Jean Cocteau nasceu em 5 de julho de 1889 em Maisons-Laffitte, perto da capital francesa. Aos 19 anos publicou o primeiro volume de poemas, La Lampe d"Aladin (1909; A lâmpada de Aladim) e, na década de 1910, colaborou com os famosos Ballets Russes de Serguei Diaghilev. Durante a primeira guerra mundial foi motorista de ambulância na Bélgica, experiência que serviu de base para o romance Thomas l"imposteur (1923).

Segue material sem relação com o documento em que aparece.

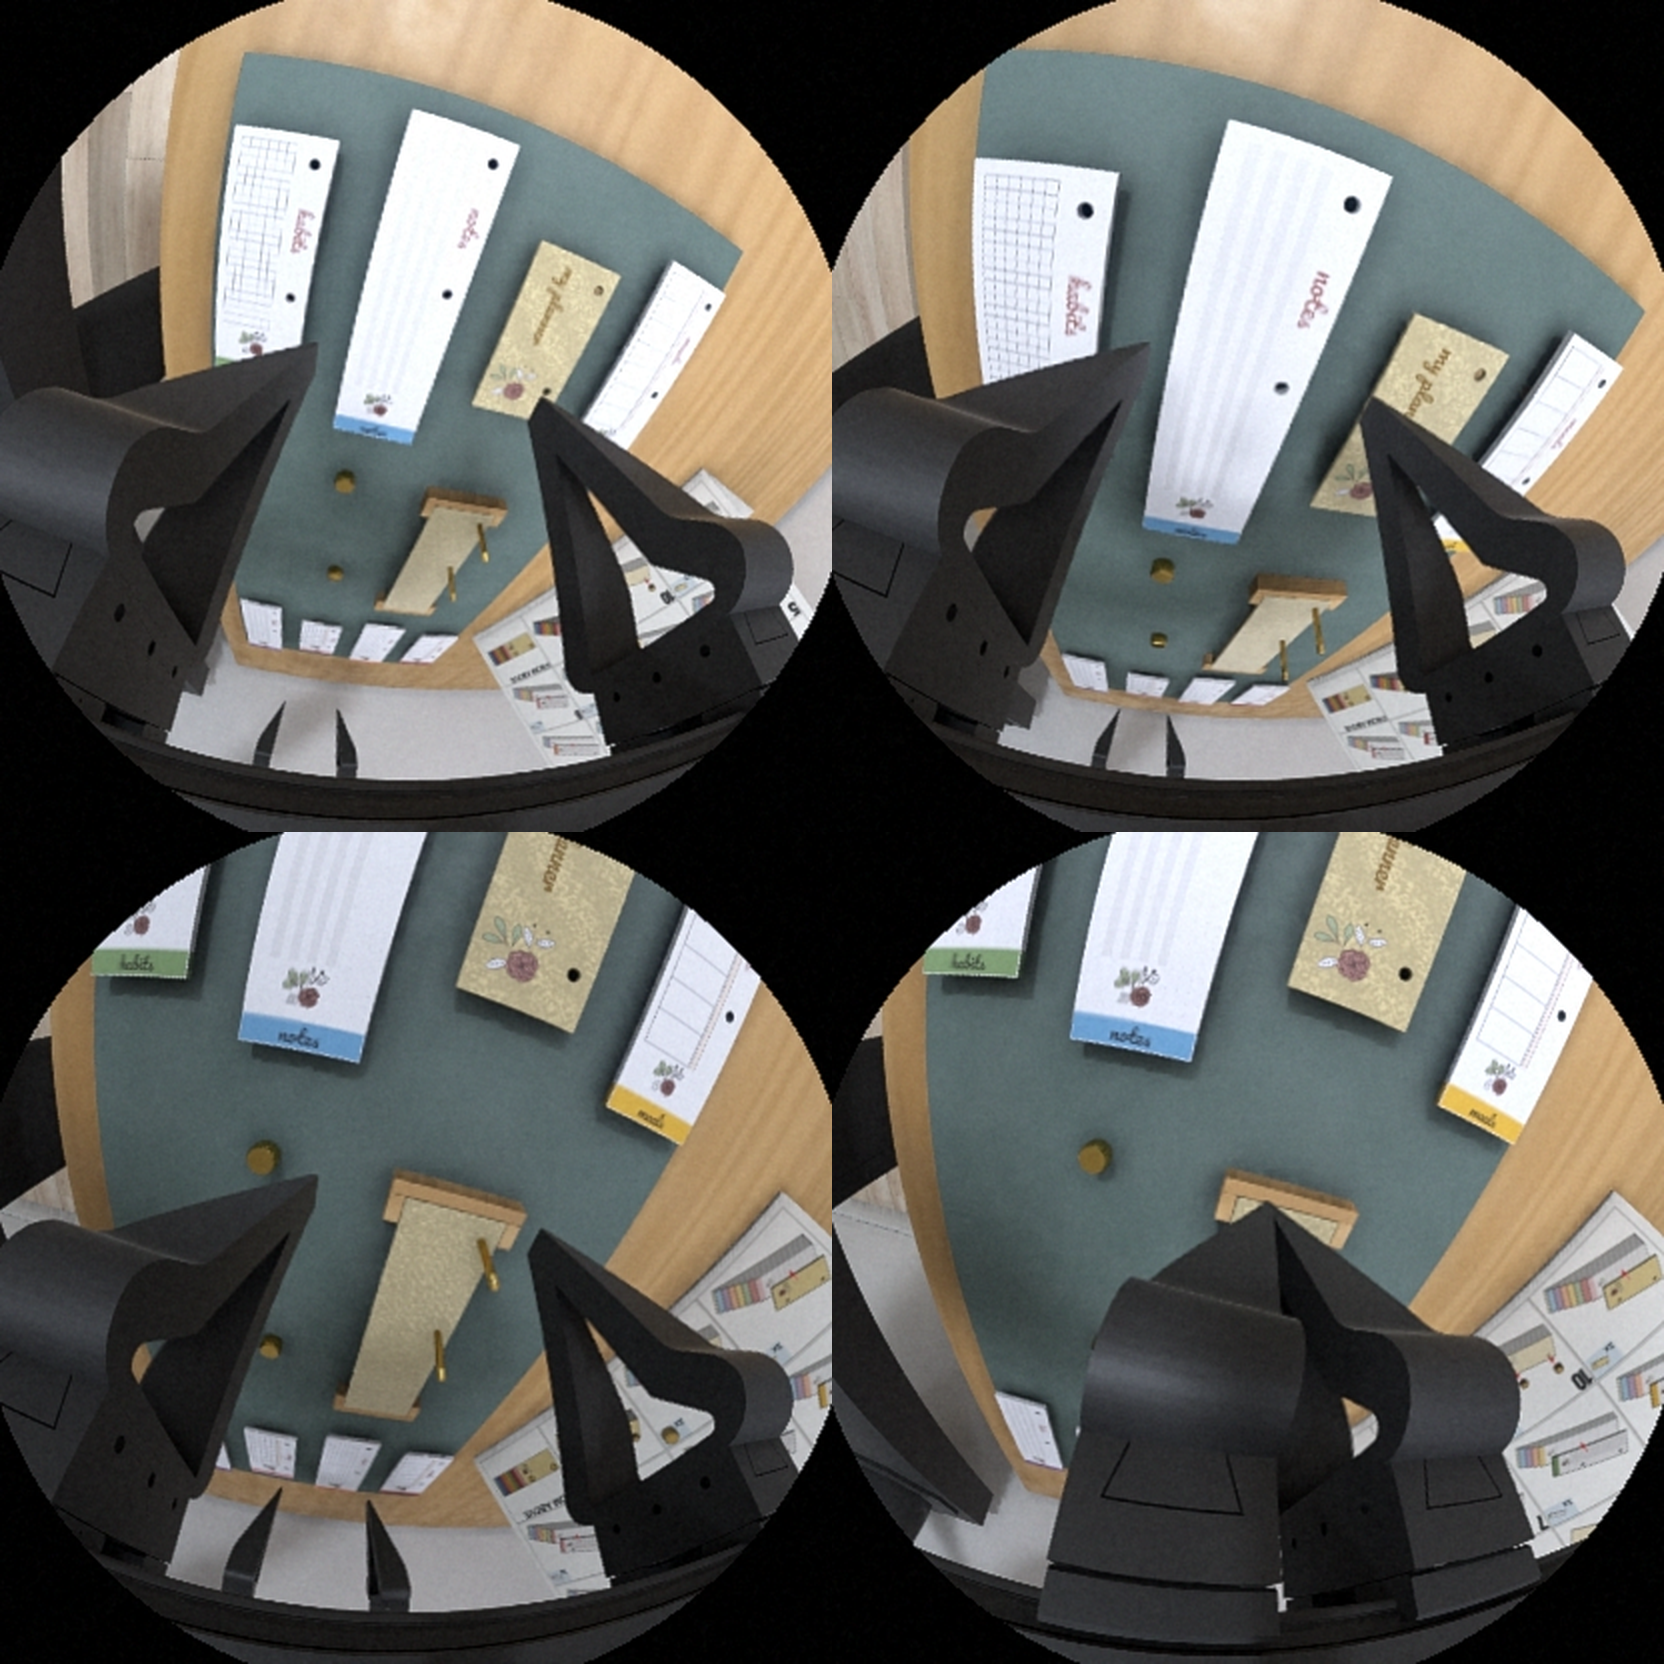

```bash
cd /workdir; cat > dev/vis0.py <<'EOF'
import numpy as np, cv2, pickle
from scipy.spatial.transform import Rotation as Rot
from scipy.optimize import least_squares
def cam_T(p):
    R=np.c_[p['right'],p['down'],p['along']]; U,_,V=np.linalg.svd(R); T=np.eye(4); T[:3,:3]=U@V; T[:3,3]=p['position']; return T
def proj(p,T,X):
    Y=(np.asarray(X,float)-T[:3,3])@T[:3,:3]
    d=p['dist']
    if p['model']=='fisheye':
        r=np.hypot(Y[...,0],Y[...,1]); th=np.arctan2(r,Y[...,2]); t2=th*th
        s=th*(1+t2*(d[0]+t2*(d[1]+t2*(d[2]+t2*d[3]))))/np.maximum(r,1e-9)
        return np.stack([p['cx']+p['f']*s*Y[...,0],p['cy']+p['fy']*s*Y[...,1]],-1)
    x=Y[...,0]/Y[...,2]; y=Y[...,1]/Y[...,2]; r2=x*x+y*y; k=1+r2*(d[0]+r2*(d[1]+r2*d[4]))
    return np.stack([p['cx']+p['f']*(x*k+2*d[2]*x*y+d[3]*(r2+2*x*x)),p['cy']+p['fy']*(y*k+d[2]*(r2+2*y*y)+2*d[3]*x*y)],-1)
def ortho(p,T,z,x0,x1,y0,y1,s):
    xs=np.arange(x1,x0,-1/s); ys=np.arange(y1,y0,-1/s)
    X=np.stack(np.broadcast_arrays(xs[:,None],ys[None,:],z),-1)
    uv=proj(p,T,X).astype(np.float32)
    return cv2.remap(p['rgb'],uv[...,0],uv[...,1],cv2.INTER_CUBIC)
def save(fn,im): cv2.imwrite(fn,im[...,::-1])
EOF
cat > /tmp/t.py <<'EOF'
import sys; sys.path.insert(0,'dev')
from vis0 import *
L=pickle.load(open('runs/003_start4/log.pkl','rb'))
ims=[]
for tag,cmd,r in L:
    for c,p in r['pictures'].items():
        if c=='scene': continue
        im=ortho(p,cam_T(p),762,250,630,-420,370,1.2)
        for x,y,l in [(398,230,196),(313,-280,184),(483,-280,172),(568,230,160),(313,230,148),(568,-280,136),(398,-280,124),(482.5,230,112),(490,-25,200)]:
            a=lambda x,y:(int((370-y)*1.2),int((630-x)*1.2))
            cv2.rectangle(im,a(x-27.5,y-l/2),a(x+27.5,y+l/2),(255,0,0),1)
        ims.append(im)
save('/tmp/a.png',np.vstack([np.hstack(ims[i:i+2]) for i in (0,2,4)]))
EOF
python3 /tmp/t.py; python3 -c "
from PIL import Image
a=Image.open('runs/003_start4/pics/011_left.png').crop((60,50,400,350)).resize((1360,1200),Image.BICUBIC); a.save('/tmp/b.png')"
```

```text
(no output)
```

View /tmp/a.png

Ligado ao círculo vanguardista parisiense, seu apego ao ópio o levou à internação numa clínica. Uma vez curado, iniciou brilhante etapa literária: escreveu obras de teatro, como Orphée (1926; Orfeu), vários poemas e um romance intitulado Les Enfants terribles (1929). Pouco depois dirigiu seu primeiro filme, Le Sang d"un poète (1930; O sangue de um poeta), sobre o mito da criação artística, e em 1934 escreveu a que é tida como sua melhor peça, La Machine infernale (A máquina infernal), em que trata o mito de Édipo.
Na década de 1940 relegou a segundo plano a atividade literária e voltou-se para a pintura e o cinema. Decorou igrejas e casas de campo com afrescos  e fez filmes como La Belle et la bête (1946; A bela e a fera), obra lírica e fantástica, e Orphée (1950), reflexão sobre a poesia e a morte. Em 1955 foi eleito membro da Academia Francesa. Morreu em 11 de outubro de 1963, em Milly-la-Forêt, perto de Paris.